Our philosophy on Protected and Conserved Areas
Right now in the global conservation community, everyone is talking about "30x30". This refers to a new global movement that calls for the conservation of 30% of the earth's land and water by 2030 in fair and effective ways. But how can this ambitious target be achieved?
Right now, in the global conservation community everyone is talking about “30x30”. This refers to a new international policy and emerging movement, based on science, that calls for the conservation of at least 30% of the earth’s biodiversity by 2030. The 30% target contains an important qualifier: Conservation must be achieved through equitable or fair approaches. This means that we need to look carefully at local solutions that deliver conservation for people and nature.
The good news is that there are already effective, workable solutions on the table hiding in plain sight. The target shines a light on the incredible work already underway which may not yet be fully known or reported.
All over the world, and in some places for thousands of years, Indigenous peoples and local communities have been conserving their local natural environments. They do so voluntarily and through their own systems of values, governance, knowledge, innovations and worldviews. Whether for food, medicine, spiritual or cultural reasons, livelihoods, mental health and/or recreation, conserving nature has been intertwined with human well-being. And what is remarkable is that these local stewards have been taking decisions that sustain biodiversity, often without external recognition or support. The language of the 30x30 target explicitly calls for the recognition of the critical roles and rights of Indigenous peoples and local communities in conserving biodiversity.
The language of the 30x30 target explicitly calls for the recognition of the critical roles and rights of Indigenous peoples and local communities in conserving biodiversity.
At IUCN, we work with both conserved and protected areas.
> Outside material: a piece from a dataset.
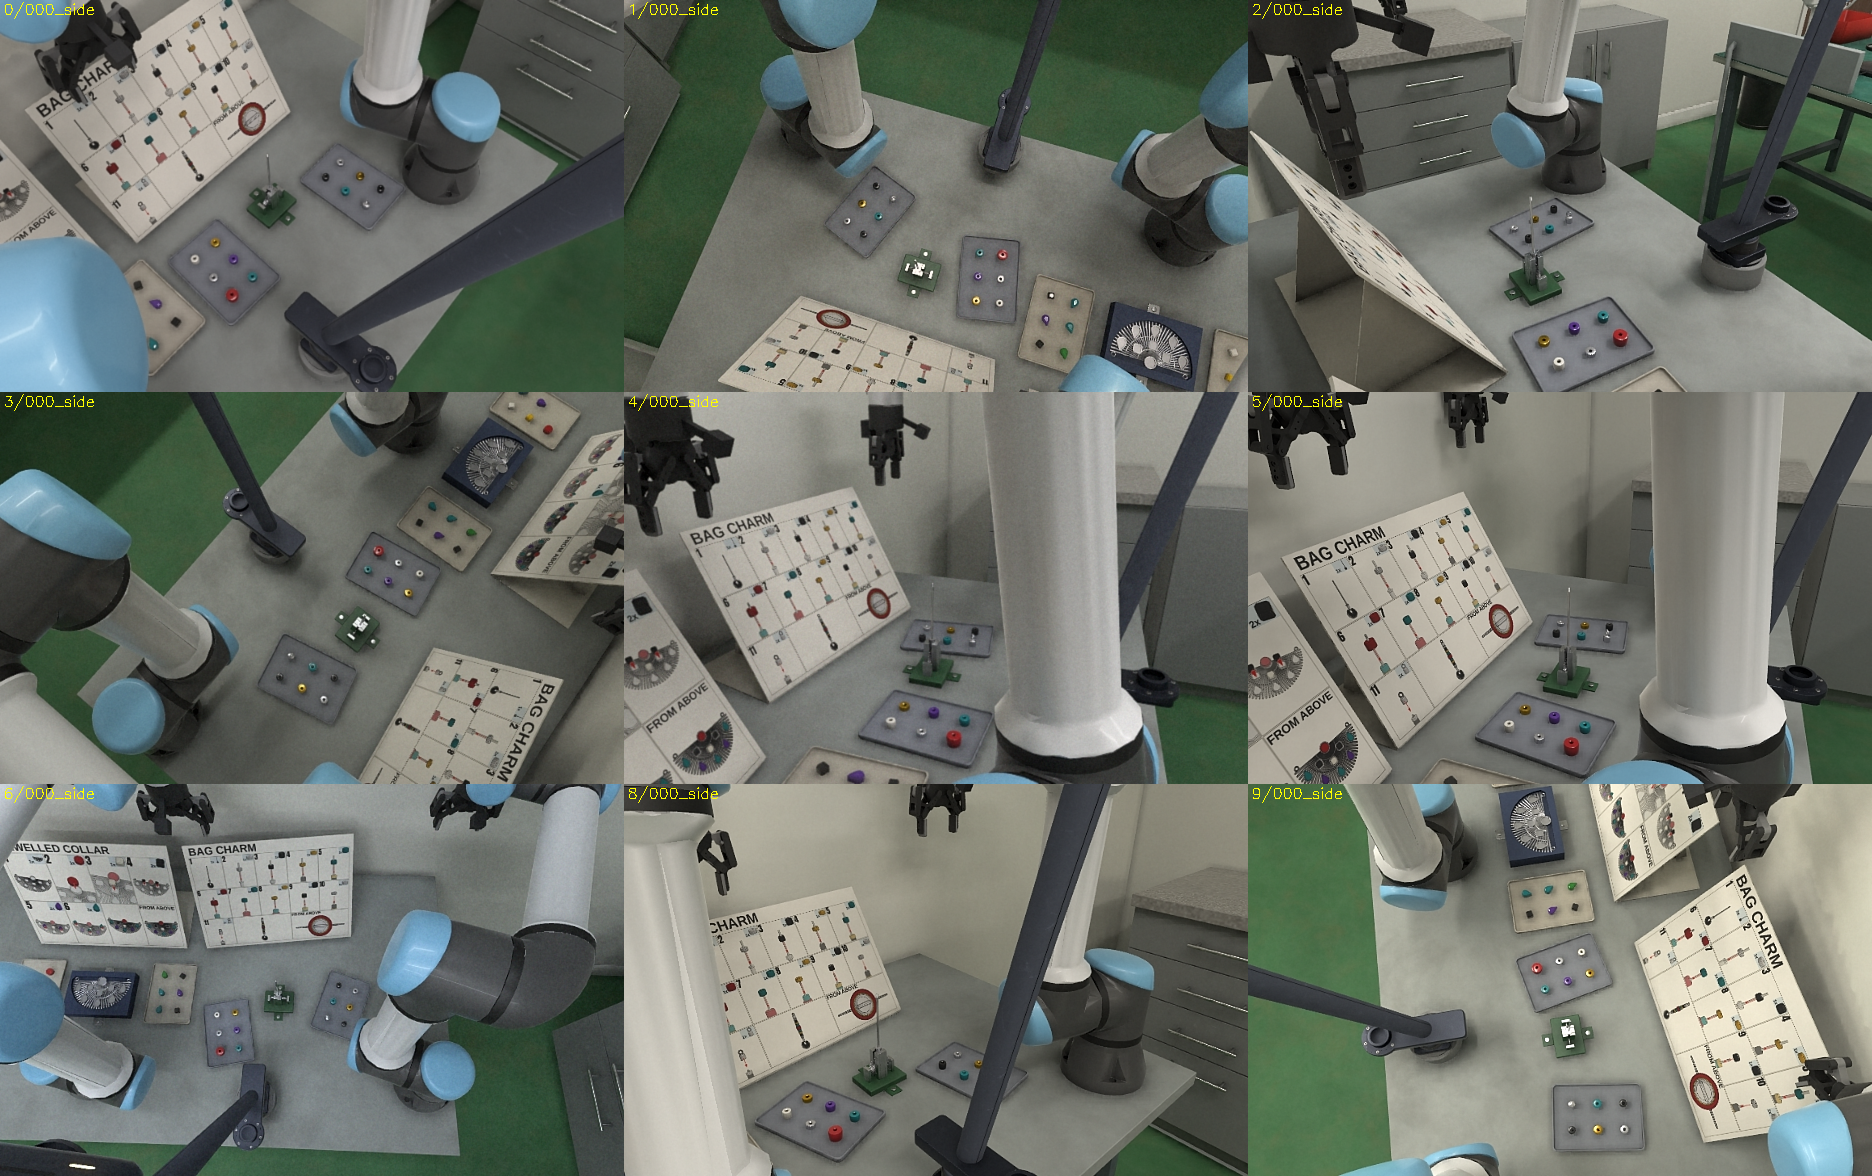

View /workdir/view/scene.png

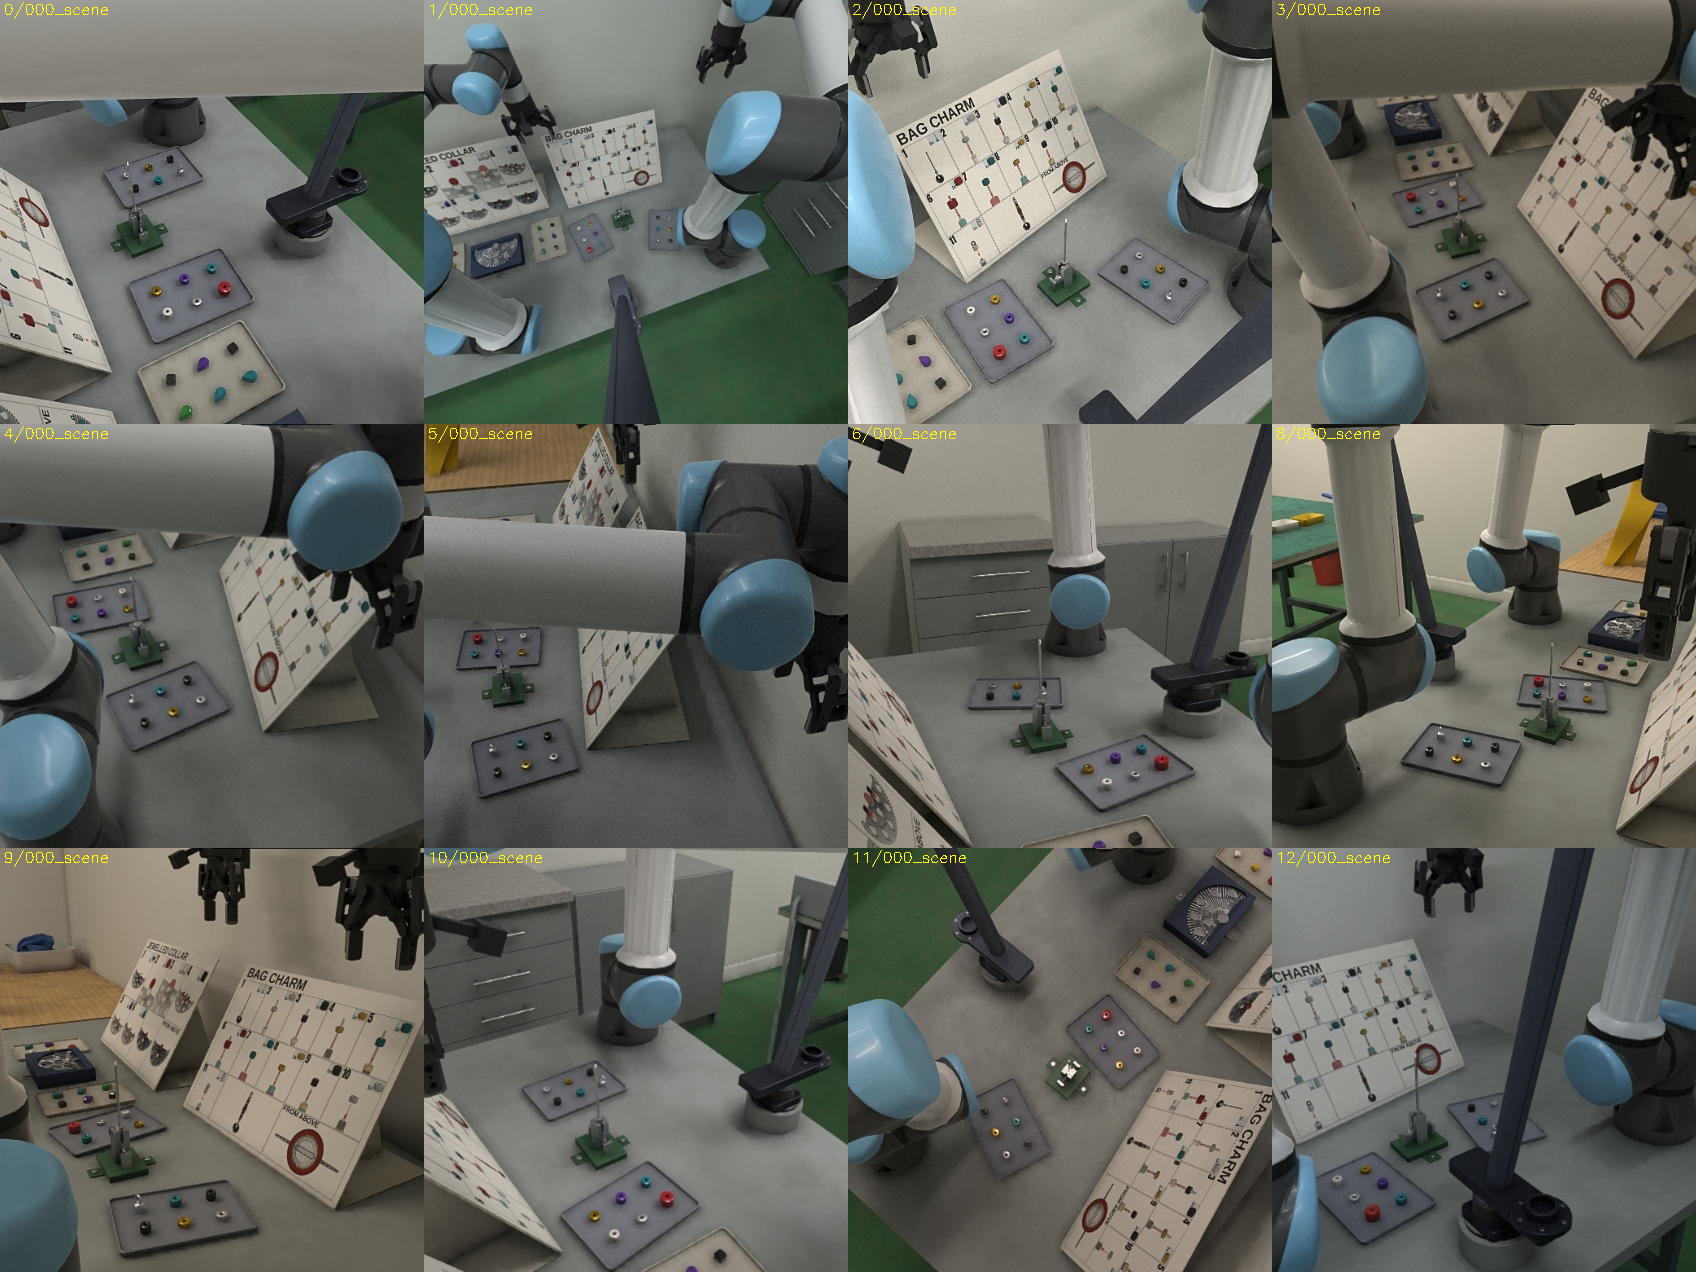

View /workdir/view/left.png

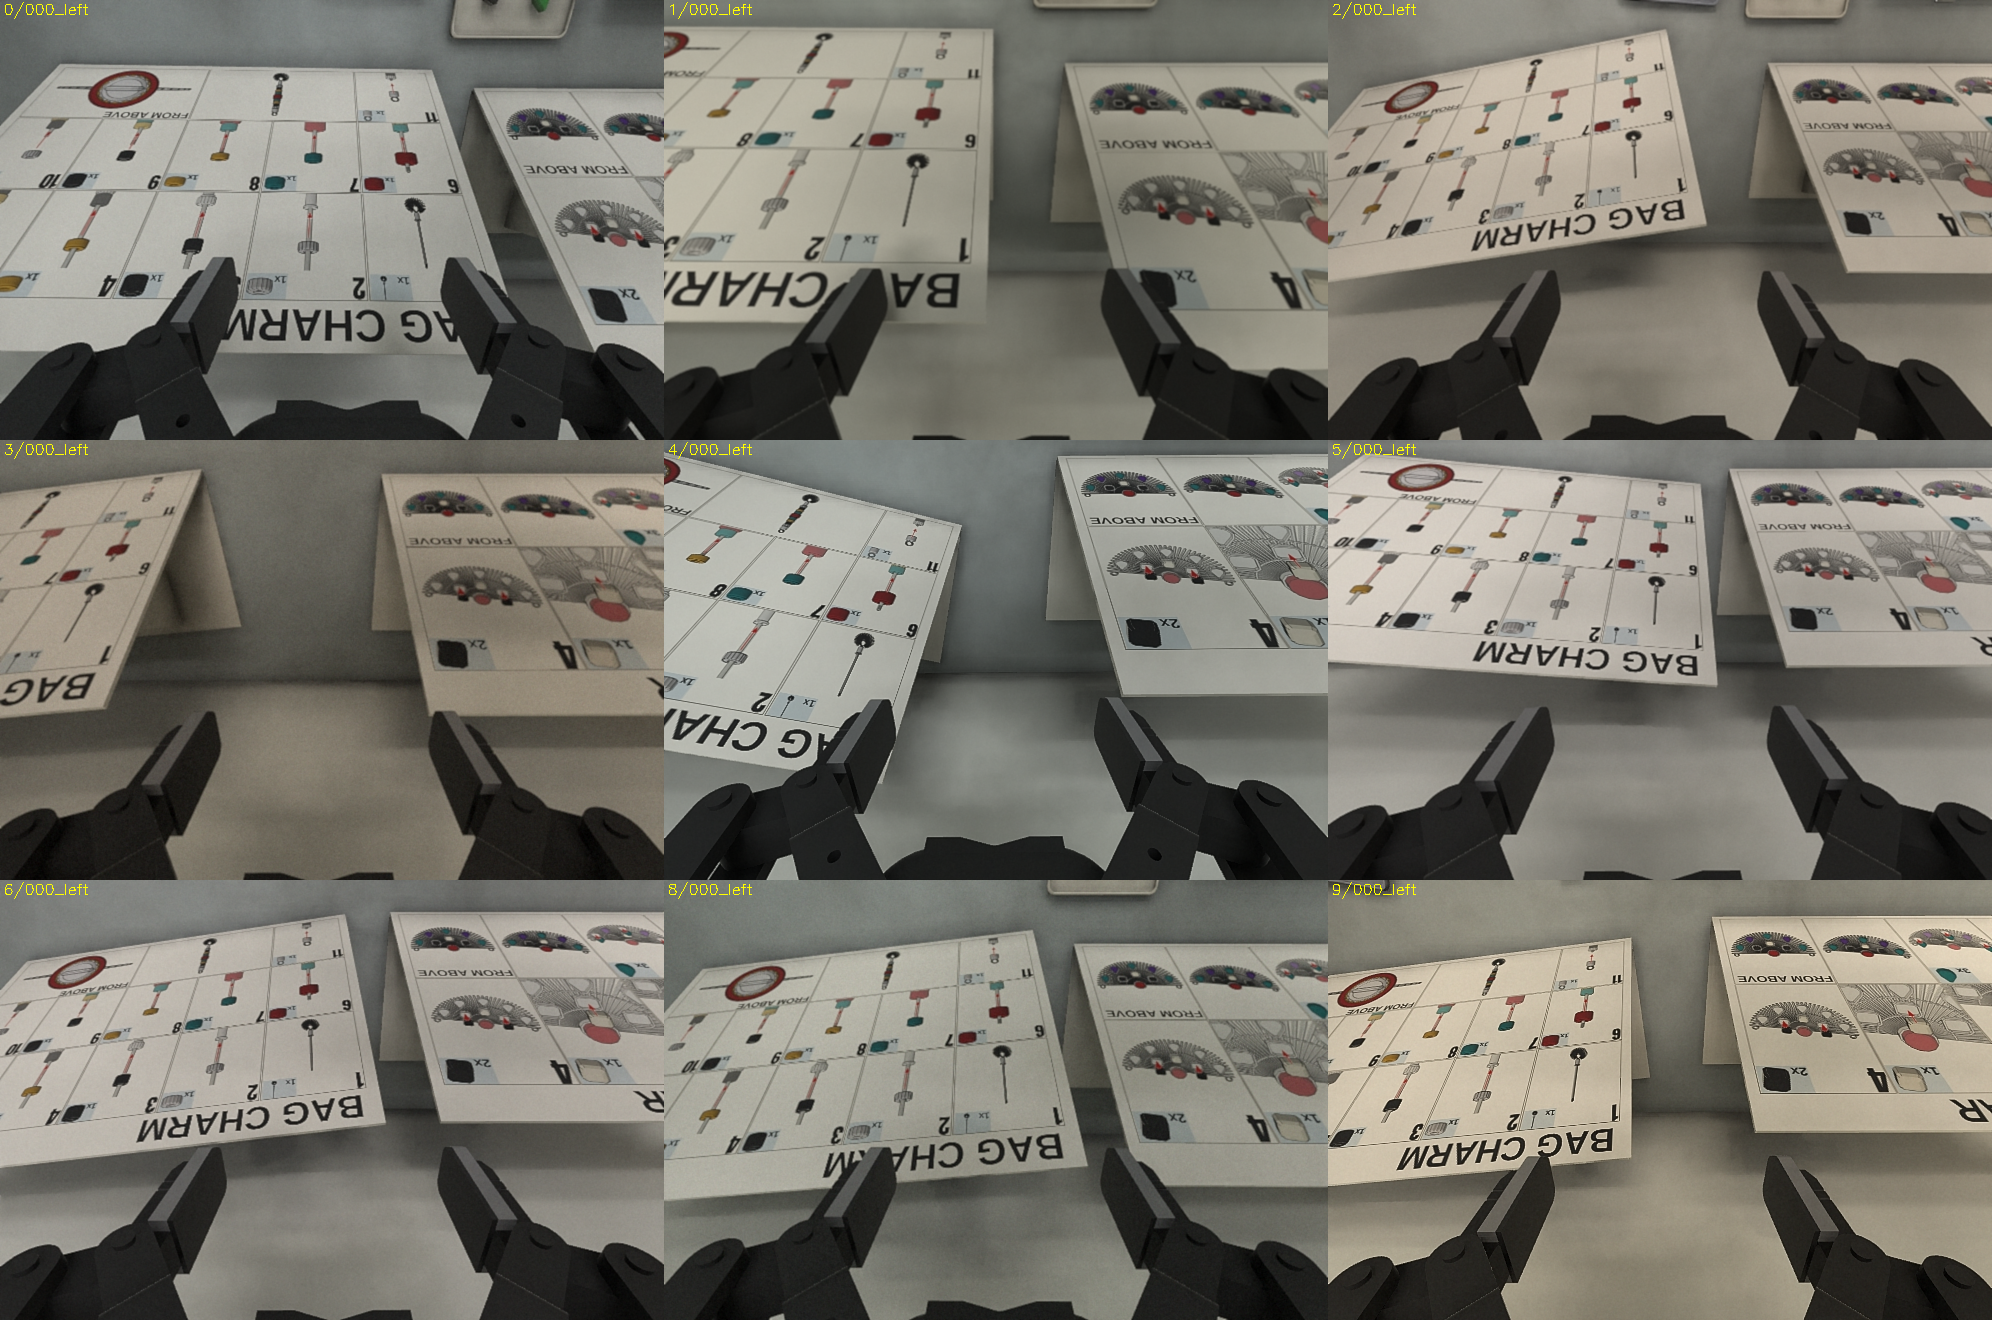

So, what’s the difference? And what is the potential role of Indigenous peoples and local communities in these areas?
Protected areas[i] are formally designated areas with a primary focus on conservation. Most people think of national parks, but they may be managed in a variety of ways from strict no-use nature reserves through to protected areas with sustainable use. They may be established, governed and managed by governments, private actors or Indigenous peoples or local communities, or coalitions of these actors. The Arakwal people in Australia for example, maintain strong cultural associations with the landscape, plants, animals and waterways. They hold native title over the Arakwal national park in Australia and manage the area jointly with the state national parks and wildlife service.
“Conserved areas”[ii] is a broader term referring to areas where conservation isn’t necessarily a primary objective, but where it happens anyway and is likely to continue in the long-term. These areas could include any area supporting high levels of biodiversity including village forests, commercial hunting reserves, shipwreck sites or community gardens.
Whereas many protected areas are known and reported nationally and globally, keeping track of conserved areas is more difficult. As one avenue, the concept of “other effective area-based conservation measures has been adopted and defined at the global level.[iii] It is important to note that OECMs are not established or designated by governments, rather they exist in practice, choose to self-identify with the support of the IUCN technical guidance. They may be reported to the World Database on OECMs but usually require some form of recognition or support as they are not formally recognised as their protected area counterparts. The Tour de Valat estate in France is reported as an OECM, where the local community hosts and conserves biodiversity alongside their agricultural, hunting and artistic activities. The OECMs "label" may provide a useful avenue for many local actors to gain recognition.
Recognising and supporting local actors goes hand in hand with reporting towards 30x30.
Beyond protected areas and OECMs, the target recognises how Indigenous peoples and local communities often own, occupy and manage areas with significant biodiversity. The time honoured, diverse, dynamic, socio-cultural and ecological areas are conserved via deep cultural connections. All activities carried out under the target must therefore recognise and respect the rights of indigenous peoples and local communities, including over their traditional territories. Considering the potential reach of such areas, and if the custodians so wish, this global movement provides a unique opportunity for such areas to be recognised, supported and celebrated. Who better to conserve nature than these local stewards?
The key point is that recognising and supporting these actors goes hand in hand with reporting towards 30x30.